Troisième levier, le projet de loi de finances 2026 intègre un nouveau mécanisme présenté comme successeur du Pinel : le dispositif Jeanbrun. Il repose sur un amortissement annuel déductible des revenus fonciers, avec des taux différenciés selon le niveau de loyers, et des plafonds annuels. Vincent Jeanbrun a évoqué auprès de l’AFP un objectif de 50 000 logements supplémentaires par an. La cible est clairement l’investissement locatif, avec une incertitude centrale : la capacité du dispositif à regagner la confiance d’investisseurs après plusieurs changements de cadre fiscal sur le neuf et le meublé.

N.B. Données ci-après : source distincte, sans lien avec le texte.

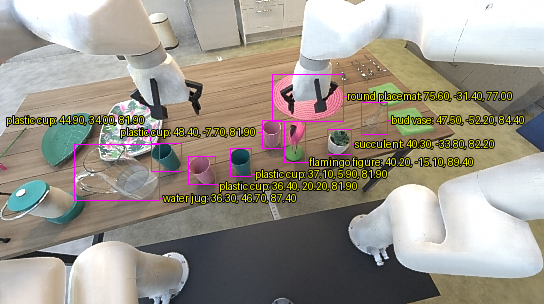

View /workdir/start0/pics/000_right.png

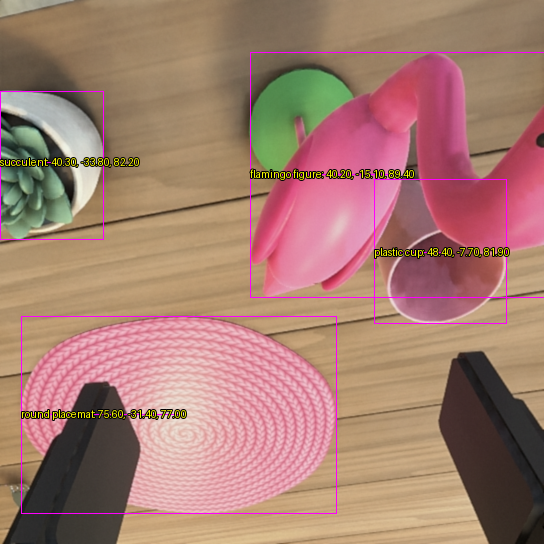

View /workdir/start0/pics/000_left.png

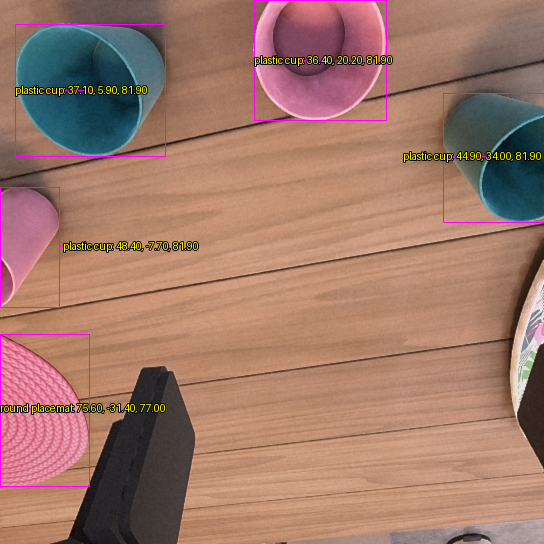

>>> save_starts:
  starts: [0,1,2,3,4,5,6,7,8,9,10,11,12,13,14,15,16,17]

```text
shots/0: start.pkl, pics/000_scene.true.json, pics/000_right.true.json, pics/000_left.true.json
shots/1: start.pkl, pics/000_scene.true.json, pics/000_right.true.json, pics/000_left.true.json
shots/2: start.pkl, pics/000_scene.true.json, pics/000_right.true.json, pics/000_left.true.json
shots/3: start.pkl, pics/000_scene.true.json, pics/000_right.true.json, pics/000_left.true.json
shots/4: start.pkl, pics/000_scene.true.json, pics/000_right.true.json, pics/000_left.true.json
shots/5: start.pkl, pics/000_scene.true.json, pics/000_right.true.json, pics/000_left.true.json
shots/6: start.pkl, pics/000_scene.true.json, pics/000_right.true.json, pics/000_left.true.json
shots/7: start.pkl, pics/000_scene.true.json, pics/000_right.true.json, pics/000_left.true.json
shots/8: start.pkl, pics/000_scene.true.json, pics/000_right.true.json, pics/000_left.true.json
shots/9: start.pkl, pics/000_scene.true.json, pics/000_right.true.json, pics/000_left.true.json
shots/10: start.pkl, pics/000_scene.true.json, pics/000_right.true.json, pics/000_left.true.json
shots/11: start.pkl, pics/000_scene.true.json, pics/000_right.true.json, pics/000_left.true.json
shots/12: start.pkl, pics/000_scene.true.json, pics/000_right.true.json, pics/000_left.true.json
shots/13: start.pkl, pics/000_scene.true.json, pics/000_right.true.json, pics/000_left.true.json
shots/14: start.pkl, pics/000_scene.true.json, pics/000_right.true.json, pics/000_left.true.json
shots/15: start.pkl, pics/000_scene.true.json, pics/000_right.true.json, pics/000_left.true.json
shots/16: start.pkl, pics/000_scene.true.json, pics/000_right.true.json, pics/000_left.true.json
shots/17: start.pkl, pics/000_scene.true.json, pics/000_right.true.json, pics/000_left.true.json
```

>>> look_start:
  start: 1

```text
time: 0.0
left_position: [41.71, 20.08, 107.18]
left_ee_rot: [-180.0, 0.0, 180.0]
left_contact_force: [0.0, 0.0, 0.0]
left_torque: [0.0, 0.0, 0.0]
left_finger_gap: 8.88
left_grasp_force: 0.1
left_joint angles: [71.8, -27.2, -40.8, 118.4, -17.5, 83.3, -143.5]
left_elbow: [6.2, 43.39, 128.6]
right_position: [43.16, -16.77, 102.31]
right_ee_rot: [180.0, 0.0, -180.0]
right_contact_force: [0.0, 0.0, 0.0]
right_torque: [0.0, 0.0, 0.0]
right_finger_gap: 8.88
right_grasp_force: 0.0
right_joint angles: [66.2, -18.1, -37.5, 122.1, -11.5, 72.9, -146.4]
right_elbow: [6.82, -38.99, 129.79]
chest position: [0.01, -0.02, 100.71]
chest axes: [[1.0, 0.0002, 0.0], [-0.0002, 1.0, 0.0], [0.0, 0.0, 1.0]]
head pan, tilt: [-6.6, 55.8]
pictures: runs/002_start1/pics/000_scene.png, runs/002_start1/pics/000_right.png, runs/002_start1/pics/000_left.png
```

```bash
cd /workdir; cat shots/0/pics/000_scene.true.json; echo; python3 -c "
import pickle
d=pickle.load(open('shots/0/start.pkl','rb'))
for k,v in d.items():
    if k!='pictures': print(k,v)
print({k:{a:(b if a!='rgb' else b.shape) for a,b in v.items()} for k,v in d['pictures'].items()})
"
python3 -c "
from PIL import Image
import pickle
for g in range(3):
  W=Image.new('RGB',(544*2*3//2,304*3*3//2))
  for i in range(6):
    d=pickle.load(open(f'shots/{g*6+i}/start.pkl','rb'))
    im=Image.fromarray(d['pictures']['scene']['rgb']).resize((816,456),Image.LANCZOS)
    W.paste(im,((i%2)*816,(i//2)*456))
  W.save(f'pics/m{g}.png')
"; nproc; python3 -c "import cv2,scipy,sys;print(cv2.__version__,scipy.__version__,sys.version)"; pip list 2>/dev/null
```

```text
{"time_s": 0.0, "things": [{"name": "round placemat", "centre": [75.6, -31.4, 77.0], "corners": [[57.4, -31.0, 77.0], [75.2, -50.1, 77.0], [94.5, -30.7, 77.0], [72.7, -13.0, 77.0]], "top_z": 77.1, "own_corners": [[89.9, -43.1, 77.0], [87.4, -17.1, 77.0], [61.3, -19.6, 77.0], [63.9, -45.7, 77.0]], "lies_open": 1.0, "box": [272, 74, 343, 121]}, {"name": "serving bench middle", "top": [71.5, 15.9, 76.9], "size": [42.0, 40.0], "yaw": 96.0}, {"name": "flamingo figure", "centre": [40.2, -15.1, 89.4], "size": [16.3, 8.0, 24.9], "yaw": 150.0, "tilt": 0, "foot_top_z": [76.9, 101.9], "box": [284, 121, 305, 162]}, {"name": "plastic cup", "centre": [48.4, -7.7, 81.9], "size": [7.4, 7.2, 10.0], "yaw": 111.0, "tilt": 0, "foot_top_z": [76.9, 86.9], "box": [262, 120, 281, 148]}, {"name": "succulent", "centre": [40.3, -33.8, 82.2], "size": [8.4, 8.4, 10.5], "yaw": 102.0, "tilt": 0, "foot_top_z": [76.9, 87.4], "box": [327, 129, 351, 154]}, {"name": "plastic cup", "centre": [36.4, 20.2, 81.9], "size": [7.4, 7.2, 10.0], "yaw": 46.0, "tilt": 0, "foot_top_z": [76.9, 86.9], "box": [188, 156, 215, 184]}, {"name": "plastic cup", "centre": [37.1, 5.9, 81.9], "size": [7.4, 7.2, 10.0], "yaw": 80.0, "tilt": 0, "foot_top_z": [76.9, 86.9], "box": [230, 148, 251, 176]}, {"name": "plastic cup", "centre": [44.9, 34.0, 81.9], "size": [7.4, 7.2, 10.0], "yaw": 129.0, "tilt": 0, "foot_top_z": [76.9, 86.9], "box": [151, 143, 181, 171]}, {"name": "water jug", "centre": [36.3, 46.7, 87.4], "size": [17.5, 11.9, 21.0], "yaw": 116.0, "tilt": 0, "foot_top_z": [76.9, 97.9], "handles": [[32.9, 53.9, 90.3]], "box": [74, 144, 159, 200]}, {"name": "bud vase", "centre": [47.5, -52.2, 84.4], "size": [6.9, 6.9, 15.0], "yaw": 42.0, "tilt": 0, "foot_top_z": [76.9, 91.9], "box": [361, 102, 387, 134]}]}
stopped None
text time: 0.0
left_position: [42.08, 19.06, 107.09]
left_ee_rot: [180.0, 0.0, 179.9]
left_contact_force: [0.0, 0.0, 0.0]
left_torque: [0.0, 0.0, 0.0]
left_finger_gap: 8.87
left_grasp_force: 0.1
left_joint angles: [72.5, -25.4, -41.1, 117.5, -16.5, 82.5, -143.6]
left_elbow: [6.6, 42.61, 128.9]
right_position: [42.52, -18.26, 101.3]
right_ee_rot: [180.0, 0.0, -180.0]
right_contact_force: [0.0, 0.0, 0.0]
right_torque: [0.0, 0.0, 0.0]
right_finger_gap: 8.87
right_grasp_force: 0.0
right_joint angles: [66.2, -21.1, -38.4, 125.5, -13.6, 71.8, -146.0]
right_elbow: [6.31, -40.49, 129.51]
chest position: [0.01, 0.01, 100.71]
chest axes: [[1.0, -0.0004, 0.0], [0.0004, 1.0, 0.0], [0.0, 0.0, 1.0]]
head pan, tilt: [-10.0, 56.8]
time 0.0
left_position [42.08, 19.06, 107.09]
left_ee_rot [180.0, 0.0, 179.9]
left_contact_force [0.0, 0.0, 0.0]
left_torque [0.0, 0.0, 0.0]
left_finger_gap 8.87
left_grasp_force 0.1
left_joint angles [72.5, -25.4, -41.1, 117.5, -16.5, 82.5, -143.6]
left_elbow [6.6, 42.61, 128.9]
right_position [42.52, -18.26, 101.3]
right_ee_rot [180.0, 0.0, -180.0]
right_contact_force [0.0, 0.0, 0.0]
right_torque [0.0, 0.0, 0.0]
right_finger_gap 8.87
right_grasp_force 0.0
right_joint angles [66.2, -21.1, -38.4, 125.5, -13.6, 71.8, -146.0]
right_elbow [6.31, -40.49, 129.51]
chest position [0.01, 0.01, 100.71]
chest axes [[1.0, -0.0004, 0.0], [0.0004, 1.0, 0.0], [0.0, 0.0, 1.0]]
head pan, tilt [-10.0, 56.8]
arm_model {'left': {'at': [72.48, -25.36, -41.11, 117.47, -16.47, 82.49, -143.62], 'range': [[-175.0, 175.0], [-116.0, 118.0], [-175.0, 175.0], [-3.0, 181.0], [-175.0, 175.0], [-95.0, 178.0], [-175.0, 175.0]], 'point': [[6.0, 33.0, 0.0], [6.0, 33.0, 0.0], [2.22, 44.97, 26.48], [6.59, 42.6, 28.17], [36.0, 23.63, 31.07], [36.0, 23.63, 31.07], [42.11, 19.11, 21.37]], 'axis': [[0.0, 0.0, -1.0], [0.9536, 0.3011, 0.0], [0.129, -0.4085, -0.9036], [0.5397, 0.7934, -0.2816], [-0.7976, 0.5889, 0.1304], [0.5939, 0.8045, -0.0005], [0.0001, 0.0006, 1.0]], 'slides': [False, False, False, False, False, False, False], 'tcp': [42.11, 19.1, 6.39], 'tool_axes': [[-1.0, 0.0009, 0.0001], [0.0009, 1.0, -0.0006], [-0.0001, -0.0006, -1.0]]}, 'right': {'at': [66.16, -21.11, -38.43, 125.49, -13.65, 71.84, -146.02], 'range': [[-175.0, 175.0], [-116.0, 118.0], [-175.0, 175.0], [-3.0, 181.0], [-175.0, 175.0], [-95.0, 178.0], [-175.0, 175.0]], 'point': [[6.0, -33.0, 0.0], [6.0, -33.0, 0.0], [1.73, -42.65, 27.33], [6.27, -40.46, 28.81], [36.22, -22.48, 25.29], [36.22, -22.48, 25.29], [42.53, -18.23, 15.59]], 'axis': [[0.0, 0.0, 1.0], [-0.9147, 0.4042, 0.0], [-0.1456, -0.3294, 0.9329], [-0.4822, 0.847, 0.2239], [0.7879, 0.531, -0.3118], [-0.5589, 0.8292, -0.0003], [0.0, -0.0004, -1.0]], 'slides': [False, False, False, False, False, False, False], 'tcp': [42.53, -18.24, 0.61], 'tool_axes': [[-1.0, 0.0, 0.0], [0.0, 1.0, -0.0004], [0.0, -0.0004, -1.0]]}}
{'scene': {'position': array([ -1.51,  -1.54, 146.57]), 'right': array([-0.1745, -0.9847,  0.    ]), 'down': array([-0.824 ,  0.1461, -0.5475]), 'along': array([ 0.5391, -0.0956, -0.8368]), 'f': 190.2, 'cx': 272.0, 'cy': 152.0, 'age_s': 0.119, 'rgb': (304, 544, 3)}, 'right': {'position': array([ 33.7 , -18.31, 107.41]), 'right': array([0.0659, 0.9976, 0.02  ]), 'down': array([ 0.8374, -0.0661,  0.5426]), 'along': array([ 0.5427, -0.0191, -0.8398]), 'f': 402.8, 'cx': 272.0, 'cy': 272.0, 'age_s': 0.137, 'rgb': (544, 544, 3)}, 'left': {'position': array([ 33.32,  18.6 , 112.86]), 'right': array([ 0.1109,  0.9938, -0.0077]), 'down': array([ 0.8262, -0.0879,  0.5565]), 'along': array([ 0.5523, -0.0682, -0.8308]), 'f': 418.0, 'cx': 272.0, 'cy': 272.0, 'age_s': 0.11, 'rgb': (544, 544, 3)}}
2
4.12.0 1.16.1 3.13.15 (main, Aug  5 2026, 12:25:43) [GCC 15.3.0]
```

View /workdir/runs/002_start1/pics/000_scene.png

« Le logement, mal-aimé de la République » : les professionnels entre colère et espoir
Lors de sa conférence de presse annuelle du 16 décembre 2025, Olivier Salleron, président de la FFB, a décrit une filière fragilisée sur l’emploi : 65 000 postes auraient disparu depuis 2022, dont 20 000 sur la seule année 2025, avec 10 000 suppressions supplémentaires envisagées en 2026 selon les projections de la fédération. La FFB évoque un scénario de reprise modérée en 2026, mais conditionné à un cadre d’investissement durable et lisible.

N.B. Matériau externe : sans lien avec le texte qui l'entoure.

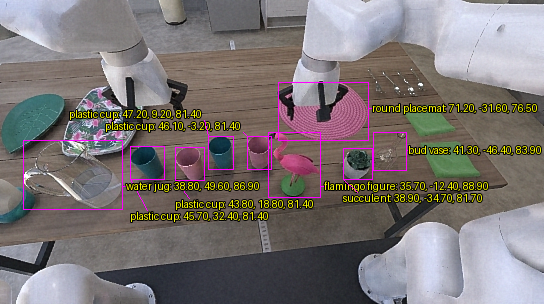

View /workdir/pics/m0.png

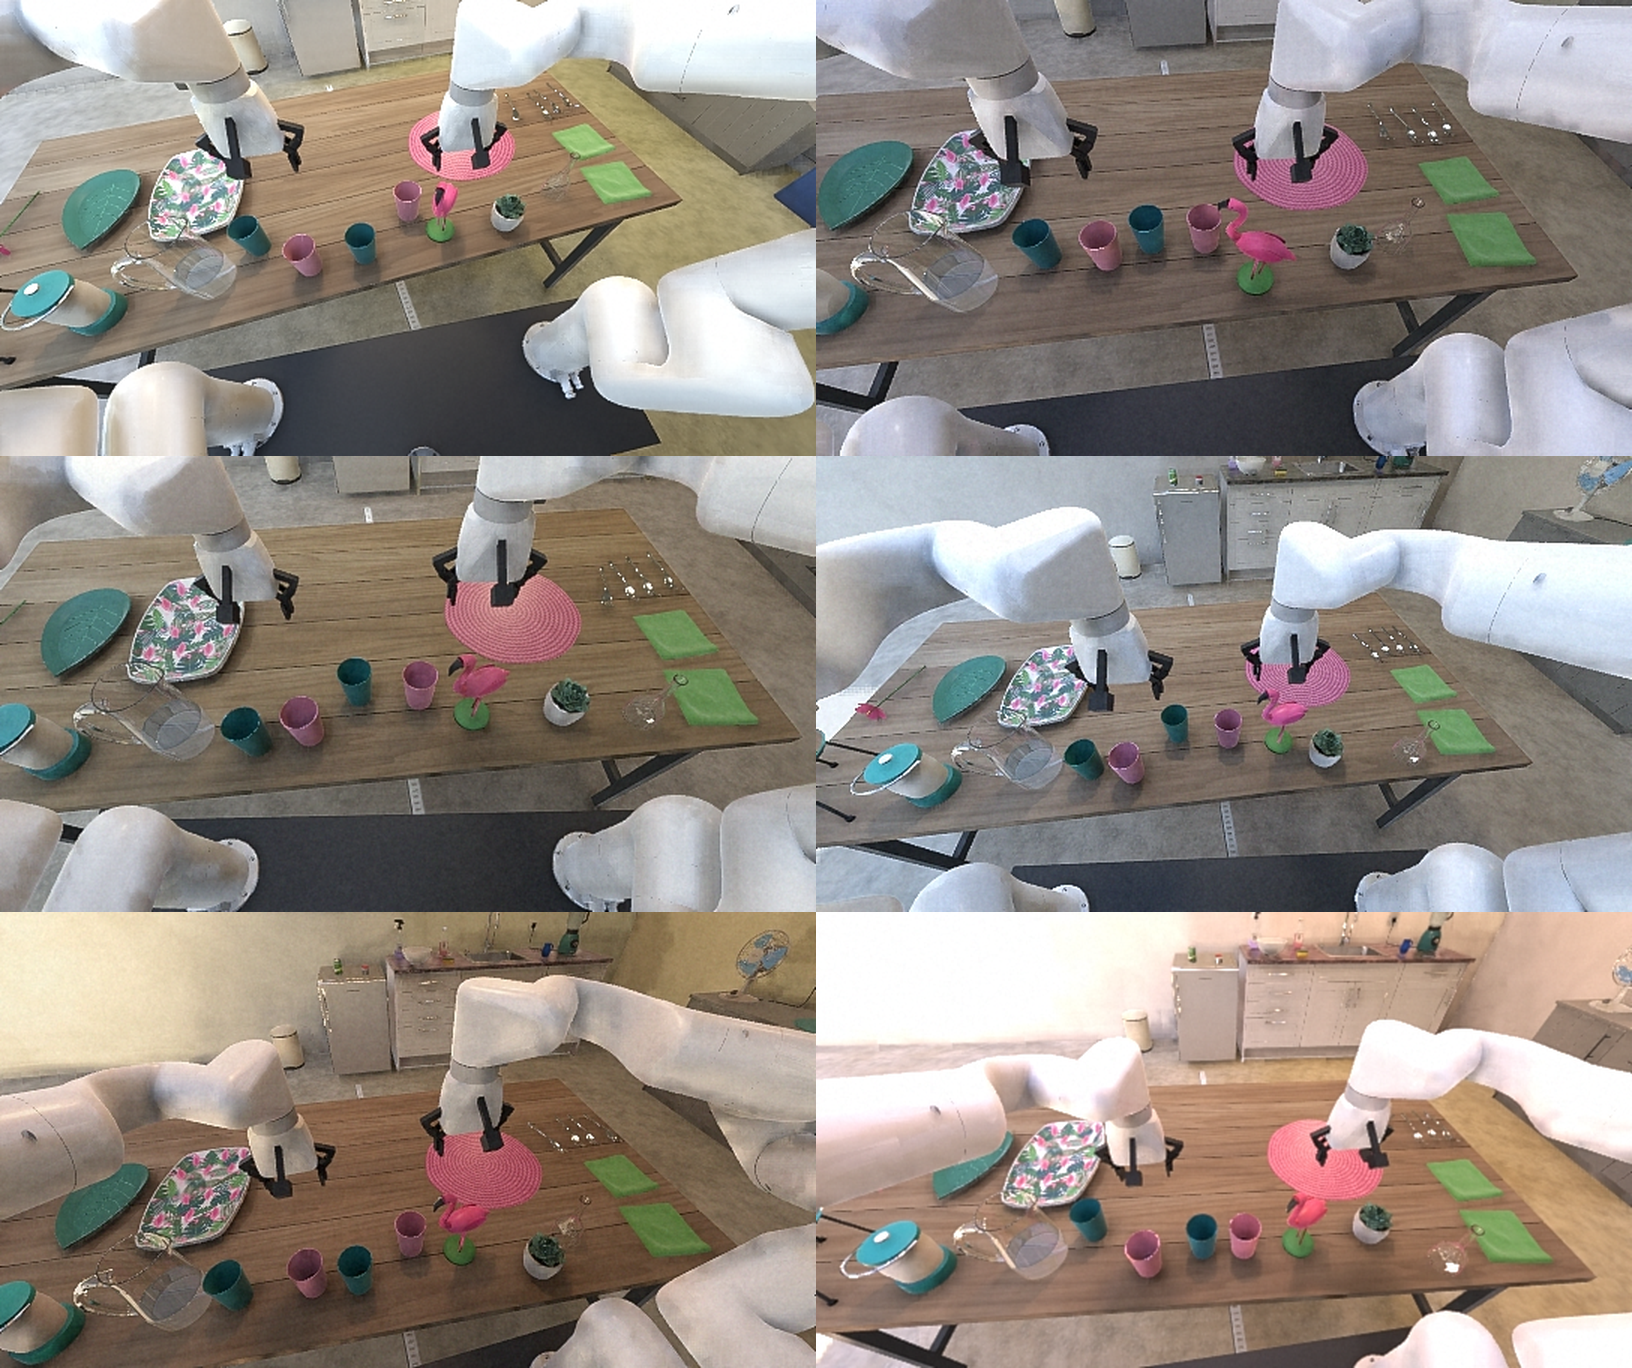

Du côté des promoteurs, la FPI met en avant une crise de l’offre commerciale. D’après son observatoire, les mises en vente au troisième trimestre 2025 sont passées sous 10 000 logements(source : Batiweb). Sur le même trimestre, les ventes aux investisseurs particuliers auraient reculé de 55 % en un an. Pascal Boulanger résume l’enjeu : sans investissement locatif, une partie des opérations devient difficile à équilibrer, y compris lorsque l’offre associe accession et logement social.

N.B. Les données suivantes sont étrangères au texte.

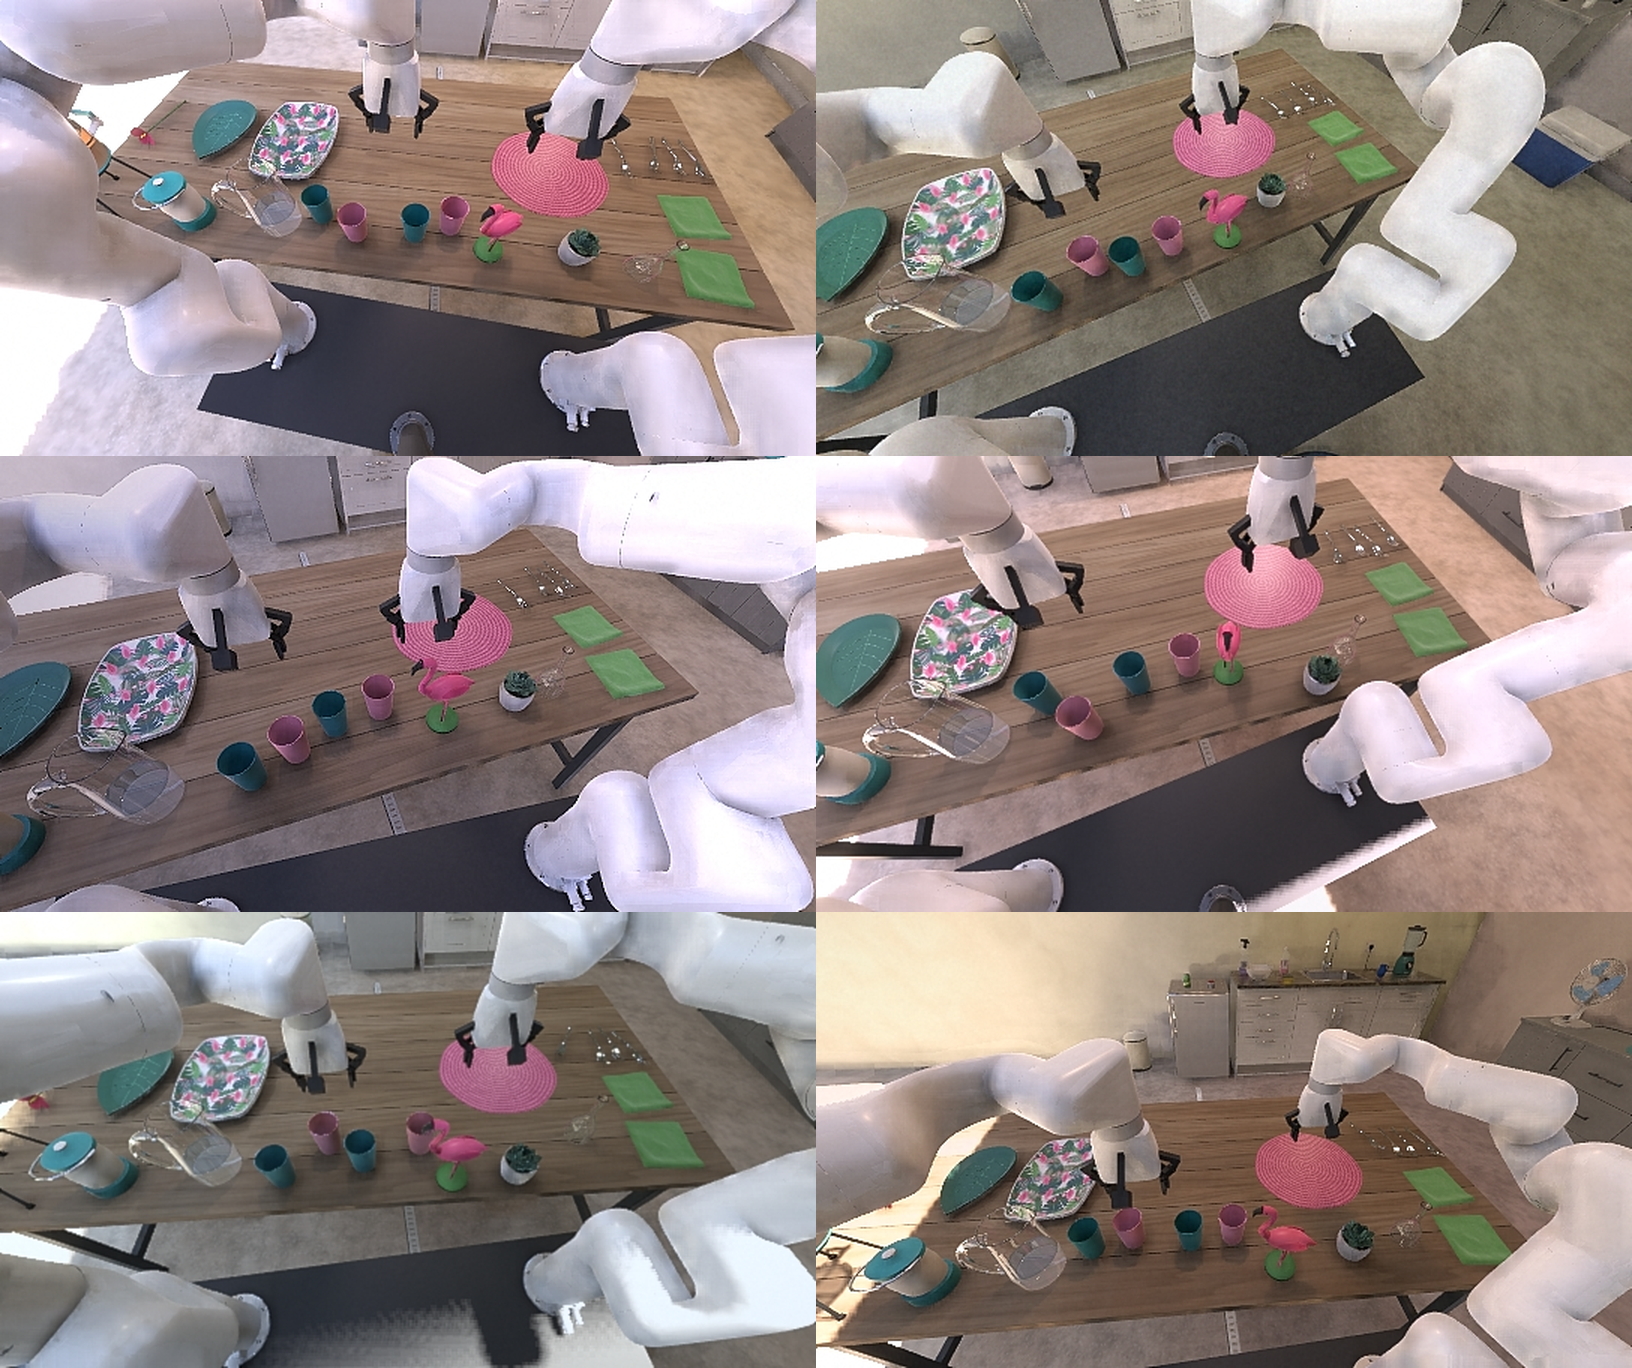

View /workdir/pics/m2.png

La visibilité politique pèse aussi. Le recours au 49.3 lors de l’examen budgétaire et les incertitudes autour de la trajectoire fiscale alimentent une prudence persistante, au moment où la filière tente de relancer ses cycles de production.
Des chantiers qui peinent à suivrent
La hausse des autorisations ne se convertit pas mécaniquement en démarrages de travaux. Trois facteurs ressortent des analyses sectorielles.
- Le foncier et le ZAN : la trajectoire “zéro artificialisation nette”, issue de la loi Climat et Résilience du 22 août 2021, vise la réduction de moitié du rythme de consommation des sols d’ici 2031, puis un objectif à l’horizon 2050. Les révisions de PLU et la raréfaction des gisements fonciers allongent les délais, renchérissent certaines opérations et déplacent la production vers des montages plus complexes (densification, friches, surélévation).
- Le calendrier municipal : à l’approche des élections municipales de mars 2026, plusieurs communes temporisent sur les projets sensibles. Les débats autour de la densité, de la consommation foncière et de l’acceptabilité locale peuvent ralentir l’instruction et la signature des permis.
- Les coûts et la RE2020 : les exigences environnementales applicables aux permis déposés depuis 2022 pèsent sur les budgets (conception, matériaux, solutions techniques). Dans le même temps, la filière fait face à un recul d’activité depuis 2024, à des tensions de trésorerie et à des décalages de lancement qui fragilisent l’organisation des entreprises.
La remontée des permis sur l'année 2025 marque un changement de tendance, mais elle ne suffit pas à caractériser une reprise complète. Le rythme des mises en chantier et le retour d’une demande solvable, notamment du côté de l’investissement locatif, restent déterminants pour mesurer l’ampleur du redémarrage en 2026.